Nous nous sommes donc pressés, le premier soir, parmi une foule de connaisseurs dont l’excitation était à son comble, sous les travées du cinéma parisien. Vissés sur nos sièges et très impatients, nous avons écouté Madisen Ward & Mama Bear, la première partie « Americana » qui flirtait avec le folk et la country délivrées par la sincérité cumulée d’une mère et de son fils.
Devant les écrans hexagonaux qui diffuseront des archives personnelles du chanteur et des images de sa chère Amérique, et sous les lumières travaillées, Sufjan Stevens, vêtu d’un t-shirt The National, entre en scène pour dérouler entièrement son intime et touchant nouvel album, piqué par des incontournables de sa discographie.
C’est avec « Redford (For Yia-Yia & Pappou) », extrait de Michigan, que Sufjan Stevens a ouvert son set qui fut tout en délicatesse et en émotion. S’en sont suivies les très belles « Death With Dignity » et « Should Have Known Better ». Si le chanteur a commis quelques erreurs et a utilisé un vocodeur (nous on aime bien), l’alchimie de ces morceaux n’en a en rien pâti, au contraire. On a continué à frissonner, suspendus aux lèvres de Sufjan pendant les émouvantes « Dawn to the Blood », « All of Me Wants All of You » et « Eugene ». Nous étions, entre silence attentif et vacarme enthousiaste, entrés dans l’intimité du songwriter qui nous racontait son enfance, ses souvenirs de vacances dans l’Oregon, la disparition de sa mère et la difficulté du deuil.
« John My Beloved », « The Only Thing » et « Fourth of July » nous ont tiré des soupirs et des larmes. L’enchainement live des morceaux du nouvel album, quasiment dans leur ordre originaire, souligne l’unité et l’harmonie du disque qui pourrait bien être le meilleur qu’ait sorti notre génie chéri. L’apogée fut atteinte avec « No Shade in the Shadow of the Cross » et « Carrie & Lowell », titre éponyme qui rassemble le prénom de la mère de Sufjan Stevens et celui de son beau-père. Emotion.
S’immiscèrent ensuite les morceaux « The Owl and the Tanager », extrait de l’EP All Delighted People, et « Vesuvius » tiré de Age of Adz, accompagné de petits dance moves dont Sufjan a le secret.

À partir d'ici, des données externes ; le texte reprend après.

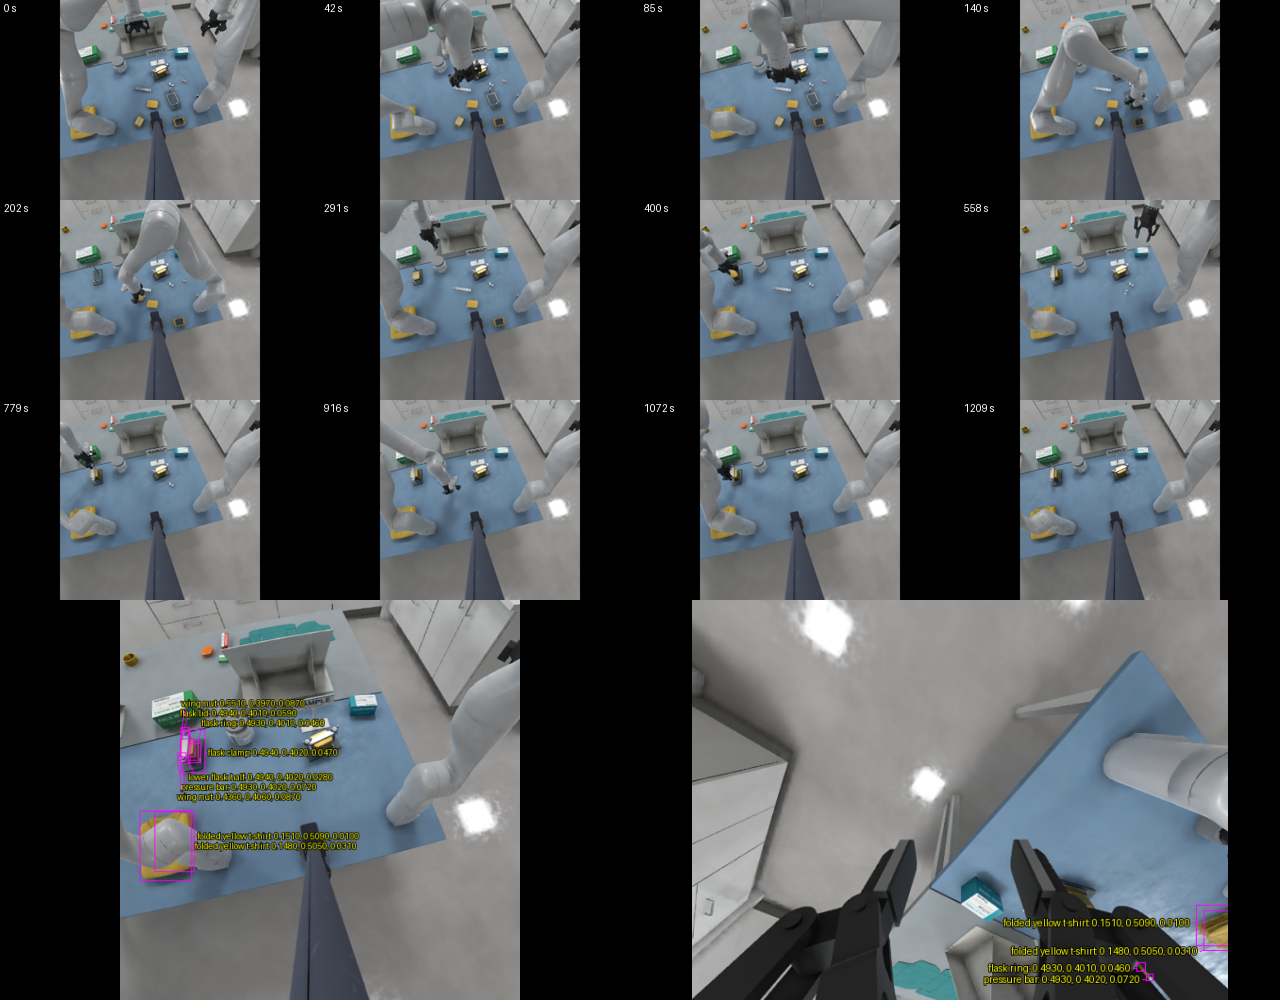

On est alors sorti de ce cocon tissé par le dernier album pour terminer sur le final ambient assez incroyable de « Blue Bucket of Gold » au milieu d’un déluge de son et de lumière que la version enregistrée ne laissait pas vraiment présager. Enfin, tonnerre d’applaudissements.
Après un long et tonitruant rappel du Grand Rex unanimement debout et battant des mains, le groupe remonte sur scène pour jouer une sélection des plus jolis et sensibles morceaux de la discographie du songwriter.
Pour la première fois depuis le début du concert, Sufjan Stevens adressa quelques mots pleins d’amour au public. Notre petit cœur était tout gonflé de mignonicités, prêt à exploser avec les premières notes de « Concerning the UFO Sighting Near Highland, Illinois ». Nous n’avons pas boudé notre plaisir lorsque le groupe a enchainé « Heirloom », « Futile Devices », « John Wayne Gacy, Jr. » et « To Be Alone With You », livrant ainsi un formidable panorama des précédents albums de l’artiste.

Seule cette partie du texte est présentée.